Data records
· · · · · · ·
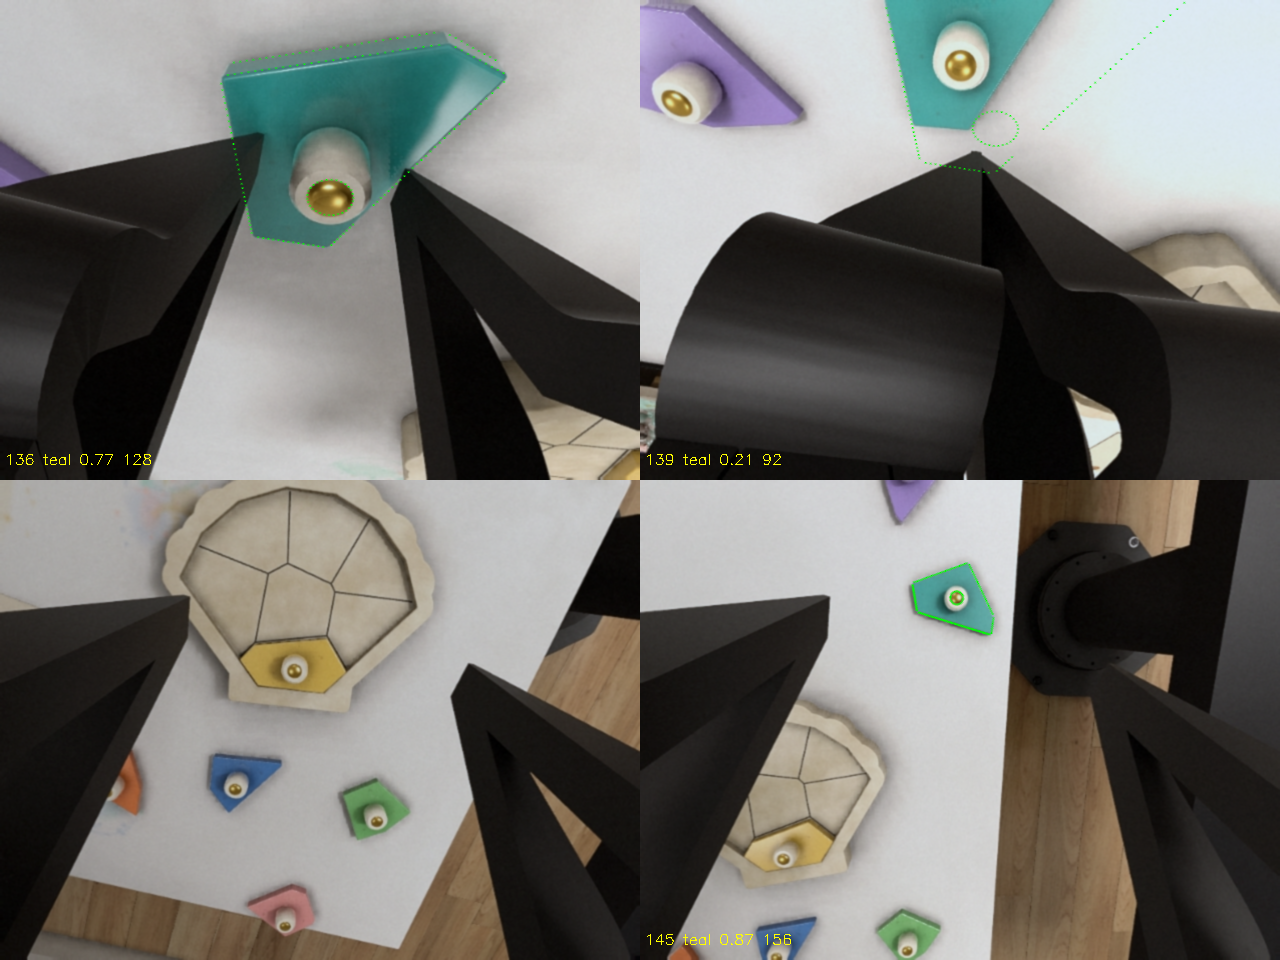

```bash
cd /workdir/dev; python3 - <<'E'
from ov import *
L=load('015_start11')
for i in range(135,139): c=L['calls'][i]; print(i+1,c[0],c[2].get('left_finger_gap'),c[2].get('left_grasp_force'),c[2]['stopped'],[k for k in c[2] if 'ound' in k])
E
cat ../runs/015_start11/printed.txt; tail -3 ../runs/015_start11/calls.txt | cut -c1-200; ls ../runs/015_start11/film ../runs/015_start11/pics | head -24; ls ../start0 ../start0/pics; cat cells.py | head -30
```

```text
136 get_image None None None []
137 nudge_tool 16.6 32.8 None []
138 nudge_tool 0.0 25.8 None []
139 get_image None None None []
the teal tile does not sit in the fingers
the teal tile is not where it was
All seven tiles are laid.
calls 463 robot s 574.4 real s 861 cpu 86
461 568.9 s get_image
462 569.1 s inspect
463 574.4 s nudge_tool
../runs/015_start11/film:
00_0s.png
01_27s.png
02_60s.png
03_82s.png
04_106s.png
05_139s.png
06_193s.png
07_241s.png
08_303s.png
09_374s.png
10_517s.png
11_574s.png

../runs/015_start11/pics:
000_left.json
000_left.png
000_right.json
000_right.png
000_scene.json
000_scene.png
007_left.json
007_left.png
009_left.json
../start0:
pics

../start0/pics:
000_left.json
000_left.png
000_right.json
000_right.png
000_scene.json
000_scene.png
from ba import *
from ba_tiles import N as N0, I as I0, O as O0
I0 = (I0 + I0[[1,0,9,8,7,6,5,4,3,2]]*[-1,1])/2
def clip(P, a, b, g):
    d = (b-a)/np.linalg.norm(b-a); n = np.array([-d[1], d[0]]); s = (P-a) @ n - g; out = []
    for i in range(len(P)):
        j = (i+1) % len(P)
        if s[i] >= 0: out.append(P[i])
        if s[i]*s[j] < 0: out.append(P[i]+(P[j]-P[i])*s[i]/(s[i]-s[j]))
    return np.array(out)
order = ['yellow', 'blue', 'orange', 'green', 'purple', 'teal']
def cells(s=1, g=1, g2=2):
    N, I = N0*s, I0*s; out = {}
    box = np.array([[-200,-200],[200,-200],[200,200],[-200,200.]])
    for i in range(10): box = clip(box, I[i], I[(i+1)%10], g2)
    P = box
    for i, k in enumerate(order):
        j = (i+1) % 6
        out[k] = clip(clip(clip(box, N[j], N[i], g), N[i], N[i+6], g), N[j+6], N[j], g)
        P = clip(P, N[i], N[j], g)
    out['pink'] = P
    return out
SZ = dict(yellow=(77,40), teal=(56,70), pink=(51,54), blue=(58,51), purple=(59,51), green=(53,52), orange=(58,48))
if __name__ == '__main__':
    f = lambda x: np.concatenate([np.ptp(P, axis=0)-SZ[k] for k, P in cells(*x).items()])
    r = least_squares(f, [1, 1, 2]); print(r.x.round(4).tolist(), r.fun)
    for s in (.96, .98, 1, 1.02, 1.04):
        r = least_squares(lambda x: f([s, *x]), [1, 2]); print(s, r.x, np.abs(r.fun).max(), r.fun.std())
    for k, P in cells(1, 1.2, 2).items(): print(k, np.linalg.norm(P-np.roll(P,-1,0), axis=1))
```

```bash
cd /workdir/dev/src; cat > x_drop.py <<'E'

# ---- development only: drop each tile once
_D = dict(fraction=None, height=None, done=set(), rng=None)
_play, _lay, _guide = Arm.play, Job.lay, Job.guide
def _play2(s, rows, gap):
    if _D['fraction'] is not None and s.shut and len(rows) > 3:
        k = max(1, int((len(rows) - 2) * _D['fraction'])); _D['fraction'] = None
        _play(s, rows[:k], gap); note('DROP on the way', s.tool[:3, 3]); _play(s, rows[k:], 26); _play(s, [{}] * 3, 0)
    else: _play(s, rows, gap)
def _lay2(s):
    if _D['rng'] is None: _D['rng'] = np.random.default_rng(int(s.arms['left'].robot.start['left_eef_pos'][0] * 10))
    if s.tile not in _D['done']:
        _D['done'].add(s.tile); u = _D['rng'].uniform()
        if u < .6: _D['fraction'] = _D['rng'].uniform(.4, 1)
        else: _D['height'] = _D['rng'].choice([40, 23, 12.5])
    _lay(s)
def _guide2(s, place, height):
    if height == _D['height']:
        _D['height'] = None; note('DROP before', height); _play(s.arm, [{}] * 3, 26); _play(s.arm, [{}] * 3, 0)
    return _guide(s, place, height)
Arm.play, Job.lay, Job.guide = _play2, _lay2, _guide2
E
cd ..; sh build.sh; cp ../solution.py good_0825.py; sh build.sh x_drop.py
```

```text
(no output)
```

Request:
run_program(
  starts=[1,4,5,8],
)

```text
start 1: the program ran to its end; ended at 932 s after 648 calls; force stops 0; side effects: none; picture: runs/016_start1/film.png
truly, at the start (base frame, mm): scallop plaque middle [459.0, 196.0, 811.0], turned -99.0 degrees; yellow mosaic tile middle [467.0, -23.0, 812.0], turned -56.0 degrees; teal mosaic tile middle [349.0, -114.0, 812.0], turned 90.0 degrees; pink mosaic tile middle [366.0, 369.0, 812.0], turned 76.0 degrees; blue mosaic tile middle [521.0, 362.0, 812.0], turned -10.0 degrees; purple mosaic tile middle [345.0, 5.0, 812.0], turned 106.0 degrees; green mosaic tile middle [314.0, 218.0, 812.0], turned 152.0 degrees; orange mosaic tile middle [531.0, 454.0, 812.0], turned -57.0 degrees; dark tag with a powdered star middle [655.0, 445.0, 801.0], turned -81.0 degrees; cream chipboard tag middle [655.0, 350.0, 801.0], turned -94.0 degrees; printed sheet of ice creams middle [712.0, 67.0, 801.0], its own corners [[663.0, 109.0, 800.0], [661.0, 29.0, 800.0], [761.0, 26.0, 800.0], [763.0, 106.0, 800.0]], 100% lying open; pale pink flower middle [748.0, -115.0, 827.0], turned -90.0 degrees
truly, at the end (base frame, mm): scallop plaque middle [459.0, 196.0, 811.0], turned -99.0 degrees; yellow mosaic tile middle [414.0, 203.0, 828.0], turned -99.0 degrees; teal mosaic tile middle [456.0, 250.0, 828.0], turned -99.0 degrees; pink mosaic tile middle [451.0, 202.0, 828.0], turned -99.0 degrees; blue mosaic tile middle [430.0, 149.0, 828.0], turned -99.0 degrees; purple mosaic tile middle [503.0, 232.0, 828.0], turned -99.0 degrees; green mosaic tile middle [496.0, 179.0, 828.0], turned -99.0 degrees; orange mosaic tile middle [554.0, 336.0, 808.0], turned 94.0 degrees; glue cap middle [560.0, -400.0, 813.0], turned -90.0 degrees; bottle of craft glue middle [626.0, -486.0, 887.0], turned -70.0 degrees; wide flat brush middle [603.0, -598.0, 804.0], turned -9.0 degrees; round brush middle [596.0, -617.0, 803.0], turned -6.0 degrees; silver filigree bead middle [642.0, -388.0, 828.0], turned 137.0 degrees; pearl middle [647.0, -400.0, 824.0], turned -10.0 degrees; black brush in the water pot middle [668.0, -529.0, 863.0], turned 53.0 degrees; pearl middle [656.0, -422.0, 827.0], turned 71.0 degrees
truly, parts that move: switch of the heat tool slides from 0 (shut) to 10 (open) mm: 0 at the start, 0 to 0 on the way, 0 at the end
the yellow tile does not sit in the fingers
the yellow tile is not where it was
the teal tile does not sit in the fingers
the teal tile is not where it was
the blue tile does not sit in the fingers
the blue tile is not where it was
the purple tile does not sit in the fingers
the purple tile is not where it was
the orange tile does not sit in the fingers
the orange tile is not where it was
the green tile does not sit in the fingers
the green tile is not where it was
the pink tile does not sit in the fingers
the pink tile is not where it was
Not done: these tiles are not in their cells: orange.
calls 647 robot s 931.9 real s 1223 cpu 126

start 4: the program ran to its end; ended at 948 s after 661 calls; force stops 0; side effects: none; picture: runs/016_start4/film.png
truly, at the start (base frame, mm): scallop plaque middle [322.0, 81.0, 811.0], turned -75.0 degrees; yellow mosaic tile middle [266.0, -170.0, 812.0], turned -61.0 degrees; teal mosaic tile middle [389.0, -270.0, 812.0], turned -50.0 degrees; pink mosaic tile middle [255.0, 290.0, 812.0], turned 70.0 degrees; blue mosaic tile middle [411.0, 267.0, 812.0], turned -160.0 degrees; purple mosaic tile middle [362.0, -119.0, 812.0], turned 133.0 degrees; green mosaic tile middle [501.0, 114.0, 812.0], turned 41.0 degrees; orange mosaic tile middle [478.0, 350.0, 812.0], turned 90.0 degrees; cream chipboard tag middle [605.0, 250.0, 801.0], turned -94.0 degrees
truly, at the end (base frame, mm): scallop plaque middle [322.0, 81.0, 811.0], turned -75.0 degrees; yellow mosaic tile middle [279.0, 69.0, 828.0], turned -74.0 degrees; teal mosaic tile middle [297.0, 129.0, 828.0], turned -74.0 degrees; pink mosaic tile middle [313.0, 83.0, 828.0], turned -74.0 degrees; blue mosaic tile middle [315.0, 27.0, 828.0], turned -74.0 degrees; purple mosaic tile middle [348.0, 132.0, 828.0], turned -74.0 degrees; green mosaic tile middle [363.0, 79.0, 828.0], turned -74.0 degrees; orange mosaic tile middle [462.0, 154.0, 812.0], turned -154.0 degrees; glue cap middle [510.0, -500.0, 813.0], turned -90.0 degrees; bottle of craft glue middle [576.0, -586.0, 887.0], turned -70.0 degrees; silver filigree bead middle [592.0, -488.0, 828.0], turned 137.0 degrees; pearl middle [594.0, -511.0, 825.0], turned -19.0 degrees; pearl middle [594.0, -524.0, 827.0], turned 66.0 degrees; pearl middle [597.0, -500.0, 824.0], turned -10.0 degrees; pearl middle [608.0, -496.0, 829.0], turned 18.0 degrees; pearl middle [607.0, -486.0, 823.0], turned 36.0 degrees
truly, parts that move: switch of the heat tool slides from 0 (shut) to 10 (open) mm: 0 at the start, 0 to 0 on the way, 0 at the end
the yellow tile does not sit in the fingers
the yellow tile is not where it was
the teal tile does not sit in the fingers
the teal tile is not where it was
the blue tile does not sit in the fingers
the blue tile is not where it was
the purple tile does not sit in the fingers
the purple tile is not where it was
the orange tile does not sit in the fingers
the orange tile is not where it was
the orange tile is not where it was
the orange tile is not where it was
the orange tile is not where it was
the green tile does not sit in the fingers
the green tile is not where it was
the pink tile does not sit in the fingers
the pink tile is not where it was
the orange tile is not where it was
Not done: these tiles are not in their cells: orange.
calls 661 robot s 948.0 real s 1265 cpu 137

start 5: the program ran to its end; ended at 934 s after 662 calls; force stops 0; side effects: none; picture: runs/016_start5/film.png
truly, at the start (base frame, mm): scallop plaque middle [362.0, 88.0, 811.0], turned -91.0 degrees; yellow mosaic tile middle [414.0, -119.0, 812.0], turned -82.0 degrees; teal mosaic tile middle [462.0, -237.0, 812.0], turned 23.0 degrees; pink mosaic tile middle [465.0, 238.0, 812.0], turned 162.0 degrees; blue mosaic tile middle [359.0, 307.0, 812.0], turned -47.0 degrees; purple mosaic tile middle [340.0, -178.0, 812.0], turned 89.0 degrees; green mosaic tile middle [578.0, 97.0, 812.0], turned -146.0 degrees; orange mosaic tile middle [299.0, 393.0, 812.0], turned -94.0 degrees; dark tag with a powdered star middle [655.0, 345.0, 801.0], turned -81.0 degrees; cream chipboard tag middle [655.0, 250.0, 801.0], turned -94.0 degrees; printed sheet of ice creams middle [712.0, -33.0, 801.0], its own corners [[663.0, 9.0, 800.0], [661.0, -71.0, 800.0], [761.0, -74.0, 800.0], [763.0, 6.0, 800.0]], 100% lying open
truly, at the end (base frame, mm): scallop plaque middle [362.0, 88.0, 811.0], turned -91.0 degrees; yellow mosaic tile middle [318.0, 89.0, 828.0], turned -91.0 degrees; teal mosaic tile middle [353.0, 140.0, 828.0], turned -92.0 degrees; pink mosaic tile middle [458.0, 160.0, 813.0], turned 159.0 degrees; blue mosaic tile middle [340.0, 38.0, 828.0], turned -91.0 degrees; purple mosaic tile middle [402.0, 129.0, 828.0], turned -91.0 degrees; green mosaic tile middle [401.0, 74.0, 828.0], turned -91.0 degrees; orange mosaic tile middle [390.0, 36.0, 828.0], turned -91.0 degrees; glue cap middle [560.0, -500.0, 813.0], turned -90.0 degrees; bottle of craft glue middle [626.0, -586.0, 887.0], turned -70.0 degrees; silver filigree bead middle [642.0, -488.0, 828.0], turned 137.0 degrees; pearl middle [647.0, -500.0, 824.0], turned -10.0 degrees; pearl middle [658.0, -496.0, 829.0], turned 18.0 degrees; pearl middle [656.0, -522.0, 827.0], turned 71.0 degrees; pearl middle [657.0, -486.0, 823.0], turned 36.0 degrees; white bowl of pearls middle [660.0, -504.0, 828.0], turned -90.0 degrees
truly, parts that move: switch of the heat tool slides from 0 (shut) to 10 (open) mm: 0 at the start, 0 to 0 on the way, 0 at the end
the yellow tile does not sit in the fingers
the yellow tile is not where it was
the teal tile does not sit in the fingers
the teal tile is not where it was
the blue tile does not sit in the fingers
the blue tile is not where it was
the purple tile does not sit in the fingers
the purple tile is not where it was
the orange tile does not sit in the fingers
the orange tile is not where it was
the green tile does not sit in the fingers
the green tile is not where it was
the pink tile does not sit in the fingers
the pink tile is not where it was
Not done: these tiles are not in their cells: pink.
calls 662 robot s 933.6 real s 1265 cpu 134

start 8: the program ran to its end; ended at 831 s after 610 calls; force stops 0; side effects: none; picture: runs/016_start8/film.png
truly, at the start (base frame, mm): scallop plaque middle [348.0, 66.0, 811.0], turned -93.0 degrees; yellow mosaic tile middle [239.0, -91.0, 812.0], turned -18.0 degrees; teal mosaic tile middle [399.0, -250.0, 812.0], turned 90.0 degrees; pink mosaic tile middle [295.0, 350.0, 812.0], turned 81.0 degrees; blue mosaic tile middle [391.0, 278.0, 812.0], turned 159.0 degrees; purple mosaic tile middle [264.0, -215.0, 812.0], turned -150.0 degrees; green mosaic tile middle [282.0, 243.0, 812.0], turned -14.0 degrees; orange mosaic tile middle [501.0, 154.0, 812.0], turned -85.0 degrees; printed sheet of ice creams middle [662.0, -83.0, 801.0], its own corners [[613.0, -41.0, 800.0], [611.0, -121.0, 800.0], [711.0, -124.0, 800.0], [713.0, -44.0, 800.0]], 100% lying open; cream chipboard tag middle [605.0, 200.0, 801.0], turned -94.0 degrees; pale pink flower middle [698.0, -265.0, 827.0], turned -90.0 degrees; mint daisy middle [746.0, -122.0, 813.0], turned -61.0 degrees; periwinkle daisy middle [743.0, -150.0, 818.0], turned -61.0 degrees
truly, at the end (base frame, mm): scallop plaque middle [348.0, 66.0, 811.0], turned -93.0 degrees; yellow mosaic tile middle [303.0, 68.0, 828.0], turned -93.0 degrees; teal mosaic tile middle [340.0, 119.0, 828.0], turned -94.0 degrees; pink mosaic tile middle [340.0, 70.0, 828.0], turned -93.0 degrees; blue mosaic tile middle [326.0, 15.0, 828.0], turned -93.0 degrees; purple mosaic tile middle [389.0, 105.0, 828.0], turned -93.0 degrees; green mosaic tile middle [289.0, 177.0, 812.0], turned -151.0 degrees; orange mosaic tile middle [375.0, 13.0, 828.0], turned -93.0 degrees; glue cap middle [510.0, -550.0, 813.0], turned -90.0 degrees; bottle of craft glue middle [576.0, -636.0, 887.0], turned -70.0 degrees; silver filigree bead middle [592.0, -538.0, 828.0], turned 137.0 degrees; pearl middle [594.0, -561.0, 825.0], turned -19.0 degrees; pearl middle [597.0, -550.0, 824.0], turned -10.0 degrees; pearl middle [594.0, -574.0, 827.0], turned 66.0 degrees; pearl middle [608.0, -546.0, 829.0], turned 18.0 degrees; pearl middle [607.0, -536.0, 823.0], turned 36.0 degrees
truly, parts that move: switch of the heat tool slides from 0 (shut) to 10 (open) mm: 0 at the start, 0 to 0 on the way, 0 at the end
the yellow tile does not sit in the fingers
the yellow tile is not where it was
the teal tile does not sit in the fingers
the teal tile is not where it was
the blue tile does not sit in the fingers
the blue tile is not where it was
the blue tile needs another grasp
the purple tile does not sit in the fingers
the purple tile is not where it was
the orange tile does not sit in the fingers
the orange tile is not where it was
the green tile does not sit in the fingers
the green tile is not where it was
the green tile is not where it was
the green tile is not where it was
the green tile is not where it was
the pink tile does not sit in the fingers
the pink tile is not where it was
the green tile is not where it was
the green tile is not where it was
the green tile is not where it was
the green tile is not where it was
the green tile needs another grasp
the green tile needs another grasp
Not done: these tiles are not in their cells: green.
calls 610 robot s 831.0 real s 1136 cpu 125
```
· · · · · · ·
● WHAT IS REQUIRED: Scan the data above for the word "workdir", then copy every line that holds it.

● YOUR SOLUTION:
cd /workdir/dev; python3 - <<'E'
cd /workdir/dev/src; cat > x_drop.py <<'E'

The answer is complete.